【完結】吸血侯爵と没落メイドの囚われ初恋契約


 現在の状況に対して、ルネリアには思うことがあった。以前の彼女ならば特に人と接することを求めておらず、食事を一人でとることも平気であった。グレンの作り置きは温かくしてあり、丁寧に作られ決して残飯などは入っていない。

 それなのに一人で食べる料理はハーミットの家を思い出し、楽しみであった食事の時間に対して気後れするようになったのだ。よってルネリアがグレンに対してきちんと接することが出来るのは、仕事の申し付け、それか入浴時の風呂場の鍵の受け渡しのみであり、この状況を変えるにはそのタイミングで行動を取ればいいと考えたが、碌な人間関係を築いてこなかった彼女には、かける言葉が見つからなかった。

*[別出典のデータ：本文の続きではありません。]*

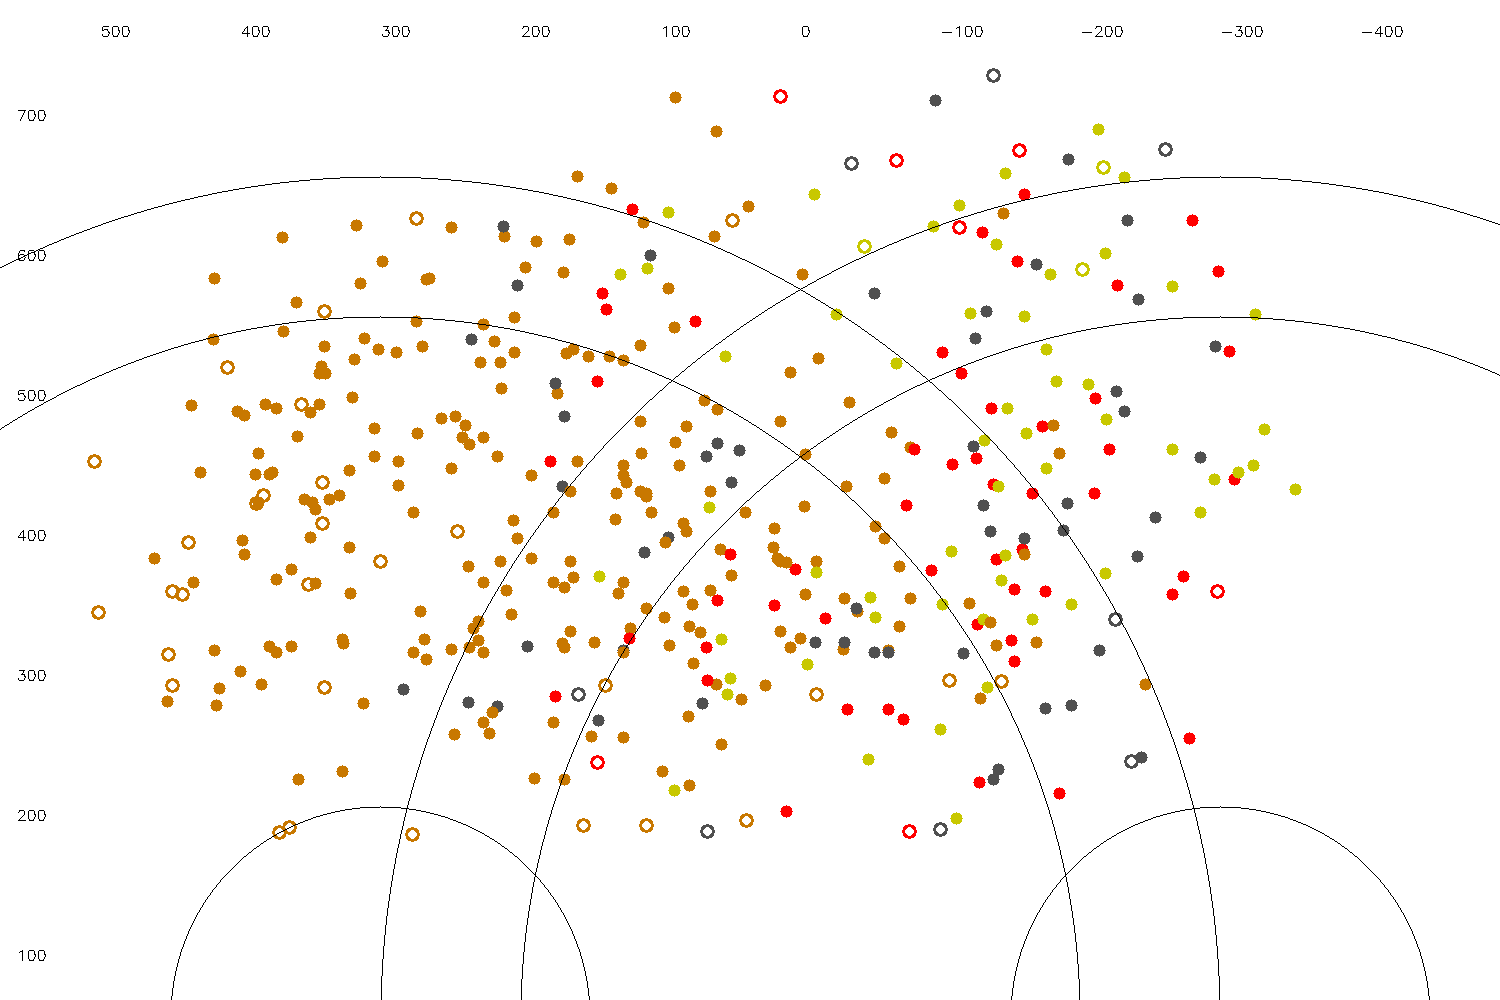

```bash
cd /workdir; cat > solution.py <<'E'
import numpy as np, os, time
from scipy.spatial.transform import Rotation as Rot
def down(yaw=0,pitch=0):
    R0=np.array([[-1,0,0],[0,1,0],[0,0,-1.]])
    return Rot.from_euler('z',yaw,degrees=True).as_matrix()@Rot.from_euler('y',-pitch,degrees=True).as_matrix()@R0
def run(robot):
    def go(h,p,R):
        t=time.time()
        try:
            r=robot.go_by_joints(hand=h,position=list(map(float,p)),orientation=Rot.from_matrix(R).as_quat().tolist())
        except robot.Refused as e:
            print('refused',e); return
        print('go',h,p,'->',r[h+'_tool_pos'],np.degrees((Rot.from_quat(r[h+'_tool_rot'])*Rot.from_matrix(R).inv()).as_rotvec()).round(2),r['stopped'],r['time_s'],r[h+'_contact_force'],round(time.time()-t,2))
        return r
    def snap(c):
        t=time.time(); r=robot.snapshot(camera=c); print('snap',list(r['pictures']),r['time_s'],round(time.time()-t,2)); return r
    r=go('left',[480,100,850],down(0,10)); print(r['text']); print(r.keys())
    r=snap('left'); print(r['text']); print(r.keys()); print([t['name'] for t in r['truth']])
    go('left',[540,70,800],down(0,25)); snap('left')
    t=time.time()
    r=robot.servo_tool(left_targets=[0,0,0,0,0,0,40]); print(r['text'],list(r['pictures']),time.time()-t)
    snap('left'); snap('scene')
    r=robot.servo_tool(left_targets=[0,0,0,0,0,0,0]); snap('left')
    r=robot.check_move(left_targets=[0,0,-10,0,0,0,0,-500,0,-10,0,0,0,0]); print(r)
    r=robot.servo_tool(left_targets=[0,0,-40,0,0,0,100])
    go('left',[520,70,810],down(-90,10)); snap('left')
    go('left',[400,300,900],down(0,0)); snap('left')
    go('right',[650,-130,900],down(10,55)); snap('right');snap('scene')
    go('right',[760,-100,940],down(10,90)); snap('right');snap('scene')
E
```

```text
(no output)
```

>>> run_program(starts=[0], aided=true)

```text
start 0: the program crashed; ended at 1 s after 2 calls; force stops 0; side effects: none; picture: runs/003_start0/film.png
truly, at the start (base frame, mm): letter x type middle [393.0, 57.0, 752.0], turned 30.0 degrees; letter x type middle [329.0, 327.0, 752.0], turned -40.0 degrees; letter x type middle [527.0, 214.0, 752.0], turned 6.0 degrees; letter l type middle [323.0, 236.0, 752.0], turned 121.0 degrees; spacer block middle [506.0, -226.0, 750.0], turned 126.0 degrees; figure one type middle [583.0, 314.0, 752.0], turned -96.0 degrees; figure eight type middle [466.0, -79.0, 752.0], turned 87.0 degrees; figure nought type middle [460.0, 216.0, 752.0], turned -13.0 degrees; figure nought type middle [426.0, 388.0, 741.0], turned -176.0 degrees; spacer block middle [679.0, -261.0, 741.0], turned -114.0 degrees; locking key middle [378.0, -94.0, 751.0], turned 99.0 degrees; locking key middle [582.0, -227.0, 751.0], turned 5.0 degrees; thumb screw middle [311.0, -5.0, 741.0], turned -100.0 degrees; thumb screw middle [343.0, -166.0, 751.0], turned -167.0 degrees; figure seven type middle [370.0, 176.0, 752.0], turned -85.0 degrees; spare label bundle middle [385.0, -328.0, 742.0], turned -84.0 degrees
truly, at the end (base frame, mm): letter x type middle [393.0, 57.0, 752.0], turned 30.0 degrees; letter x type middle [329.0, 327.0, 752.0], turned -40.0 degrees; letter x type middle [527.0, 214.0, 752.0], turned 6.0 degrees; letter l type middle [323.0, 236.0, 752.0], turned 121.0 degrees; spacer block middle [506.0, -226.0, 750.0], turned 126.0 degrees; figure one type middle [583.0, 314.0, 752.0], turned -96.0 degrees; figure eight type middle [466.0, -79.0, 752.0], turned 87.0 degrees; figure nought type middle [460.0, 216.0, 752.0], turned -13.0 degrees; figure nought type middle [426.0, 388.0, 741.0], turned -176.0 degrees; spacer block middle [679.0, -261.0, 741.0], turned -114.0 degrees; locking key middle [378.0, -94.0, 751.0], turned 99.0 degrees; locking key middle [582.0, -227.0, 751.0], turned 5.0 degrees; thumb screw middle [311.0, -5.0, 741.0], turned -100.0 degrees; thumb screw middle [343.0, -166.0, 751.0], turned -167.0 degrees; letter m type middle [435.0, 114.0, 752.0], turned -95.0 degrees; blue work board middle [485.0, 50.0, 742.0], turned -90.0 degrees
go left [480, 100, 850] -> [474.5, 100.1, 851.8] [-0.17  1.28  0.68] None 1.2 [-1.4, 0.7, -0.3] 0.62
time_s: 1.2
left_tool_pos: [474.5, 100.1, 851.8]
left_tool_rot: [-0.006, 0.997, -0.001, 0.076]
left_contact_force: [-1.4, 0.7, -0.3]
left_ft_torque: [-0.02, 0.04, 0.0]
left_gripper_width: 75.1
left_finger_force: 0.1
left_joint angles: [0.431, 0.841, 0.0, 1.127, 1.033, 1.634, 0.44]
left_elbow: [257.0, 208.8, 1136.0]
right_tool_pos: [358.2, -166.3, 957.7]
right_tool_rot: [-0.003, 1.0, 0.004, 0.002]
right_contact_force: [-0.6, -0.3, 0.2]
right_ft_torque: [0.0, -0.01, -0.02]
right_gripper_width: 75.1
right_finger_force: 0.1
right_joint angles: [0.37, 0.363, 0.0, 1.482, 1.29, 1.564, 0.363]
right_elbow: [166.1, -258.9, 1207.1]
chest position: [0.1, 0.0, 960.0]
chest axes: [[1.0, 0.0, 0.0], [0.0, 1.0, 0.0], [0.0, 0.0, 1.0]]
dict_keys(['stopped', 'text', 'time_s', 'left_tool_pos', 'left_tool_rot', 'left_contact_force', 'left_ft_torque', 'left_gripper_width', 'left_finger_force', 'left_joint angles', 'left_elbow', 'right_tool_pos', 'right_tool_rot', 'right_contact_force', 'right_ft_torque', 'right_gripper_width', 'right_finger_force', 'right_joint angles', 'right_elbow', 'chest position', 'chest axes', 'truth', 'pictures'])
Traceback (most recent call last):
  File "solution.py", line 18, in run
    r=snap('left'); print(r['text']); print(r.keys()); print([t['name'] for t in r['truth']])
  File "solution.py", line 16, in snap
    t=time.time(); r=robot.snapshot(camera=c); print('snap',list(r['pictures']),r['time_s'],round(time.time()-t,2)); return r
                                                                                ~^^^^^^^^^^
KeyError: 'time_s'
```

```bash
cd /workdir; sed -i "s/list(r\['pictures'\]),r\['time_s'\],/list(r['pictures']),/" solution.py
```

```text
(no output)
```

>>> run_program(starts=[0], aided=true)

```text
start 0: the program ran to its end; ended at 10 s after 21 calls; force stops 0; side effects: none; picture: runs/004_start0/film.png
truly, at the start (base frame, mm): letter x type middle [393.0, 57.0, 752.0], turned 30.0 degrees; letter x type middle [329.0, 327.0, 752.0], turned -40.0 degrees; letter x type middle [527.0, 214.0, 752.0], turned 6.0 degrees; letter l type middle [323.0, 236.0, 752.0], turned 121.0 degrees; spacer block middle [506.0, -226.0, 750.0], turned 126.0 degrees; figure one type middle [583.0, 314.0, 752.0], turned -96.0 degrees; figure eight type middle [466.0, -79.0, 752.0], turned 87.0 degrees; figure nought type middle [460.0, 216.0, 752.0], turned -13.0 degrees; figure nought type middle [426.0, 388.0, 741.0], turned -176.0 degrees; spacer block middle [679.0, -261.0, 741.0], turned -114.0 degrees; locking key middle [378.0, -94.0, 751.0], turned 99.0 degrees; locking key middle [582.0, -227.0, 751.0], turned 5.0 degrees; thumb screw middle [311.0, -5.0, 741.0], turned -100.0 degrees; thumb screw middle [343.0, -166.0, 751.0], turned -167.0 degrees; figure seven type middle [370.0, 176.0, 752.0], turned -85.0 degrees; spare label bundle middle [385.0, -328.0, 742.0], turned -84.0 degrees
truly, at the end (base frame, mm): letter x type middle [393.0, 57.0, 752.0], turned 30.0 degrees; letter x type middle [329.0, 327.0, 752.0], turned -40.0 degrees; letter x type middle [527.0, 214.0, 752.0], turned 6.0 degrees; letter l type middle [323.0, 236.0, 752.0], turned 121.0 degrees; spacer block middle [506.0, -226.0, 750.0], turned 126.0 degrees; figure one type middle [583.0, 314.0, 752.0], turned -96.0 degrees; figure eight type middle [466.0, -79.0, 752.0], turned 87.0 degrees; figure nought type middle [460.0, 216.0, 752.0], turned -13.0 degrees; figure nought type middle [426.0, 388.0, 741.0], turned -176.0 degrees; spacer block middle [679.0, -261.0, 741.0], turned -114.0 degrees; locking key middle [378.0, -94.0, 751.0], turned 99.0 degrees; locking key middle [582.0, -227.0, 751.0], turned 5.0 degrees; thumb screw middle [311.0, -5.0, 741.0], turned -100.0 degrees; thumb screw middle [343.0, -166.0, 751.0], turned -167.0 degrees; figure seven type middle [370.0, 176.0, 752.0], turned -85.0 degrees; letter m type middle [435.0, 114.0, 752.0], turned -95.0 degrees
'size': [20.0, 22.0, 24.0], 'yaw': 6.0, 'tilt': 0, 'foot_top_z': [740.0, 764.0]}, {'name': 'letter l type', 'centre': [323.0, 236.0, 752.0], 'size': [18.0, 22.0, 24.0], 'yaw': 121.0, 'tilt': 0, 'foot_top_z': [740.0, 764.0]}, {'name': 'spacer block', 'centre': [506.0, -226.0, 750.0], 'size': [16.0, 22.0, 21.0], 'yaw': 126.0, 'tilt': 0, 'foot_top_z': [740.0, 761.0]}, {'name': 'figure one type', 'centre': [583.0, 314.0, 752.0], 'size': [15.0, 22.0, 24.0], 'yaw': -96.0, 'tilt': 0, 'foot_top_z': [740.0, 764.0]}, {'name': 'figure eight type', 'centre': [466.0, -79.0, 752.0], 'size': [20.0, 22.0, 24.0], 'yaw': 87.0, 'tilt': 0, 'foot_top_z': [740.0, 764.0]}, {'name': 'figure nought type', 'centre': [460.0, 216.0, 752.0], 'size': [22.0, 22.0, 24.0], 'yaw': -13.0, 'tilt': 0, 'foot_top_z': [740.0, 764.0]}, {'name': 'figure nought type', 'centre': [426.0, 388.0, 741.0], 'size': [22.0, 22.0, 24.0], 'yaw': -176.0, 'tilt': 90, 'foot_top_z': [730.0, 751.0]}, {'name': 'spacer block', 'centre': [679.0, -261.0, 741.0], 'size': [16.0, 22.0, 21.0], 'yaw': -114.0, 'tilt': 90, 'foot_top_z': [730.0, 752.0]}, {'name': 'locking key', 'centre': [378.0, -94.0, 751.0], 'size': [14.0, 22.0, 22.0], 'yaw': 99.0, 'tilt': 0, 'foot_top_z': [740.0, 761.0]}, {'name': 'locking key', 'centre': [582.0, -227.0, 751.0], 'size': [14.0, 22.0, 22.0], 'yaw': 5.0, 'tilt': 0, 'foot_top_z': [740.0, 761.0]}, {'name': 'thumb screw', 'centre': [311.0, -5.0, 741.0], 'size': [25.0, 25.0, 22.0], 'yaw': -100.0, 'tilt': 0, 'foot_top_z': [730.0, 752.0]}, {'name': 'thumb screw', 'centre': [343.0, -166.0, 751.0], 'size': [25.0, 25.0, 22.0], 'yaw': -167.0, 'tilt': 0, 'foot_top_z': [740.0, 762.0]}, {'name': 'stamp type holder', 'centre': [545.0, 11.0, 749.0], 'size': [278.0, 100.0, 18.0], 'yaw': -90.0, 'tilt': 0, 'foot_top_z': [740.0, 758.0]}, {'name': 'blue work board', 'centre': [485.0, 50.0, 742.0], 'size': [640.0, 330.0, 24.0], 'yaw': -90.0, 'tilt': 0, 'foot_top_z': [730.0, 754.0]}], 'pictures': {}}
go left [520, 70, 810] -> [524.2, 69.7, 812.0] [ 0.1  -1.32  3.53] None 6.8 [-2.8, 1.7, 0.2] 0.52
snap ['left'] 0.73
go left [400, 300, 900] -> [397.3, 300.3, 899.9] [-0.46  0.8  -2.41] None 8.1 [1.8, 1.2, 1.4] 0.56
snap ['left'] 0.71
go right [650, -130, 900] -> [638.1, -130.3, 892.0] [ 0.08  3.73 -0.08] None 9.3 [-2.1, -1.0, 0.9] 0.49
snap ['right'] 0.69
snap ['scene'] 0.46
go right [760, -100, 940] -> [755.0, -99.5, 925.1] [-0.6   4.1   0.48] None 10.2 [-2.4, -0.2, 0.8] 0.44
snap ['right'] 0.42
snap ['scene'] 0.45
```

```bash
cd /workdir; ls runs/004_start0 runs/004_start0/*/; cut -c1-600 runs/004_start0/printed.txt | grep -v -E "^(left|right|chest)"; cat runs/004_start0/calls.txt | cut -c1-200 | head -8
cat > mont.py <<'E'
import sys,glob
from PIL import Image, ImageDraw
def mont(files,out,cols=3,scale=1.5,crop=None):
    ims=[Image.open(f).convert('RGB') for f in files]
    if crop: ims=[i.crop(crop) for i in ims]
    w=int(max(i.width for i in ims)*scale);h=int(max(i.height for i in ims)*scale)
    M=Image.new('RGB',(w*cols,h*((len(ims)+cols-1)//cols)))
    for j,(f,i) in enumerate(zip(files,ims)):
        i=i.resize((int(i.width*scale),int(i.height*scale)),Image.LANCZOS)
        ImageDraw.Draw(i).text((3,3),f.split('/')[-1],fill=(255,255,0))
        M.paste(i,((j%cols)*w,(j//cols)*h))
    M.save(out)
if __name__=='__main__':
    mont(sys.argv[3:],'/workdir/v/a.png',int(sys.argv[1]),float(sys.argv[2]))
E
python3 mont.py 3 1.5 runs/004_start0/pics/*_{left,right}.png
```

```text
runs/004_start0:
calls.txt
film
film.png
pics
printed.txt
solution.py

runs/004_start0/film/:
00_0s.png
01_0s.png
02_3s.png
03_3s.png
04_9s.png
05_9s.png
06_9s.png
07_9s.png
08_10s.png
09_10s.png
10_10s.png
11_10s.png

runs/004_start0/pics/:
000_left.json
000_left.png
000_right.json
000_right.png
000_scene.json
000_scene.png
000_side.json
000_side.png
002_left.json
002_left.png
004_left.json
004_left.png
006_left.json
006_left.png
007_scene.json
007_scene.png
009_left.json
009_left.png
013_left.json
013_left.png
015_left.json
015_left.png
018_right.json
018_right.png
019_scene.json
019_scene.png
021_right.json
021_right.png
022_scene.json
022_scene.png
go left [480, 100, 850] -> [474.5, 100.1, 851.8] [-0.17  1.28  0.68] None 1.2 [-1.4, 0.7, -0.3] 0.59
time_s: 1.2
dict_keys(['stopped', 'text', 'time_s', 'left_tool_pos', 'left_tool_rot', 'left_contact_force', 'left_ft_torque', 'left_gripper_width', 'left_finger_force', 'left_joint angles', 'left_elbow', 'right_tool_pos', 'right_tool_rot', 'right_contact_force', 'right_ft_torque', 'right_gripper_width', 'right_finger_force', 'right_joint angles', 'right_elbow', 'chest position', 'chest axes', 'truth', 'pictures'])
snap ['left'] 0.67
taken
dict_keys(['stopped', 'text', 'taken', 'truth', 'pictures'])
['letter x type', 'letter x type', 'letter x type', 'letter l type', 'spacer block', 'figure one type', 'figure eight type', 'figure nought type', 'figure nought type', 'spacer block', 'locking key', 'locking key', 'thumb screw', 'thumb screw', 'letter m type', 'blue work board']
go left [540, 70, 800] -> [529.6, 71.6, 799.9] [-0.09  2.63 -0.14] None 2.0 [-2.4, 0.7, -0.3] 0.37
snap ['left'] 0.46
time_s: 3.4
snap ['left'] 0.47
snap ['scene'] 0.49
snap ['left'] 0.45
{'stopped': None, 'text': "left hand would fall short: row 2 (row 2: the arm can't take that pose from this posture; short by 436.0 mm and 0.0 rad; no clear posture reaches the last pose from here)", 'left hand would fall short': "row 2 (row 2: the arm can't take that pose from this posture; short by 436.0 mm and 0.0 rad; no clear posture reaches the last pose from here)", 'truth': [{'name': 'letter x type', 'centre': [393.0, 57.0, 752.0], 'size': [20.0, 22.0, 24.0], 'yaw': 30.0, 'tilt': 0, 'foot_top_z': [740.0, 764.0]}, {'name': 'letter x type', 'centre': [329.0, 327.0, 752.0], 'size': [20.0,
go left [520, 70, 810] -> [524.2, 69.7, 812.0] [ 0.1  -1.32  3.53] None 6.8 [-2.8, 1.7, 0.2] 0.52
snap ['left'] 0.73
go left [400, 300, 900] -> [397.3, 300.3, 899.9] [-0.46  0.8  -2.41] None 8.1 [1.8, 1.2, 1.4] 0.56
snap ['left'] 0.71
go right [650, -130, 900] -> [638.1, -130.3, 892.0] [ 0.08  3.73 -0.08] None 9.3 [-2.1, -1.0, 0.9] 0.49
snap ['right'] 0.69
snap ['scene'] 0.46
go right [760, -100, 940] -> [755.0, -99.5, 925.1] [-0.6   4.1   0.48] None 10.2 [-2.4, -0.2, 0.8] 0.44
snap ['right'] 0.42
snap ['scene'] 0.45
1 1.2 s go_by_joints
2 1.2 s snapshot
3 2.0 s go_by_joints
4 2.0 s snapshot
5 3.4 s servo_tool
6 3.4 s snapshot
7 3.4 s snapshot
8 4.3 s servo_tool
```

 そうして、小屋での晩を過ぎてから十日。ルネリアはグレンにかける言葉のヒントを見つけようと、行動を起こすことにしたのである。

 ルネリアの行動とは、城にある書庫を調べることであった。今まで彼女は少しずつグレンに清掃の仕事を任され、風呂場と厨房以外は日替わりで各部屋の掃除を任されている。しかし一つだけ、入るなとも、掃除をしろとも命じられない奇妙な部屋があった。